How Linguistic Ethnography May Enhance Our Understanding of Electronic Patient Records in Health Care Settings

Deborah Swinglehurst

Introduction

The electronic patient record (EPR) is now widely integrated in many primary healthcare settings. Like its predecessor - the paper medical record - the EPR is a place where patients' medical notes are recorded. But it is much more. In the EPR, diagnoses, procedures and results are coded and made searchable for audit purposes; electronic templates (or forms) are completed in the chronic disease clinic; reminders and prompts urge clinicians to take specific action at specific times. Computers in the consulting room have been much studied by technology experts (in disciplines such as health informatics and systems design) and - to a lesser extent - by scholars of interpersonal communication.

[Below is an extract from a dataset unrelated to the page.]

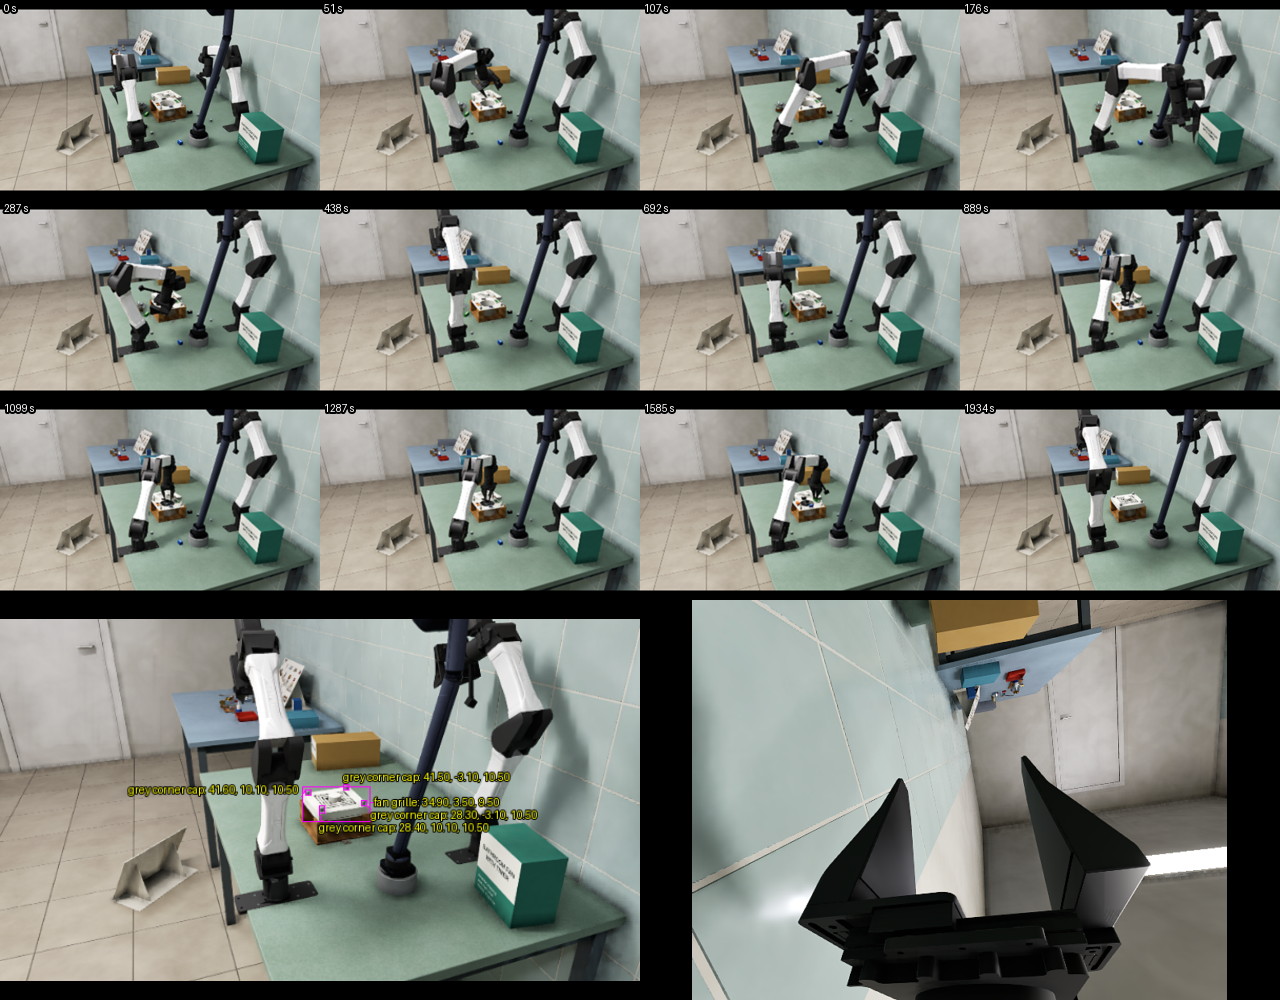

In the latter tradition, research efforts have tended to focus on the impact of the computer in what has become conceptualised as the 'triadic' consultation (clinician-patient-computer) (Booth, Kohannejad, & Robinson 2002; Margalit, Roter, Dunevant, Larson, & Reis 2006; Pearce 2007; Scott and Purves 1996; Ventres, Kooienga, & Marlin 2006).

In this chapter I describe a different approach, one which focuses on how the EPR contributes to shaping practices, both in the consultation and more widely. This socio-technical perspective assumes a dynamic interaction of people and technologies - and considers how this is enabled and constrained by local social and technical contingencies (Swinglehurst, Greenhalgh, Myall, & Russell 2010). Against this background I will describe how I used linguistic ethnography to explore the dynamic 'EPR-in-use'.

My data set arose from eight months of ethnographic observation in two UK general practices and included video-recording 54 consultations (19 clinicians) with simultaneous screen capture, recording the computer screen as the EPR was used in real time. Merging these two video streams opened the EPR to more detailed analysis than has previously been possible. Combining ethnographic observation as a way of exploring the institutional context with a micro-analysis of interaction enabled me to understand not only how the EPR contributes to constituting the interaction on a moment-by-moment basis, but also how it contributes to constituting the wider 'macro' organisational concerns of the clinic, and how these are interrelated. The EPR is a contemporary example of a 'phenomenon' which spans both time and space - that is, its meaning and influence may include past, present and future and is not constrained by its physical location.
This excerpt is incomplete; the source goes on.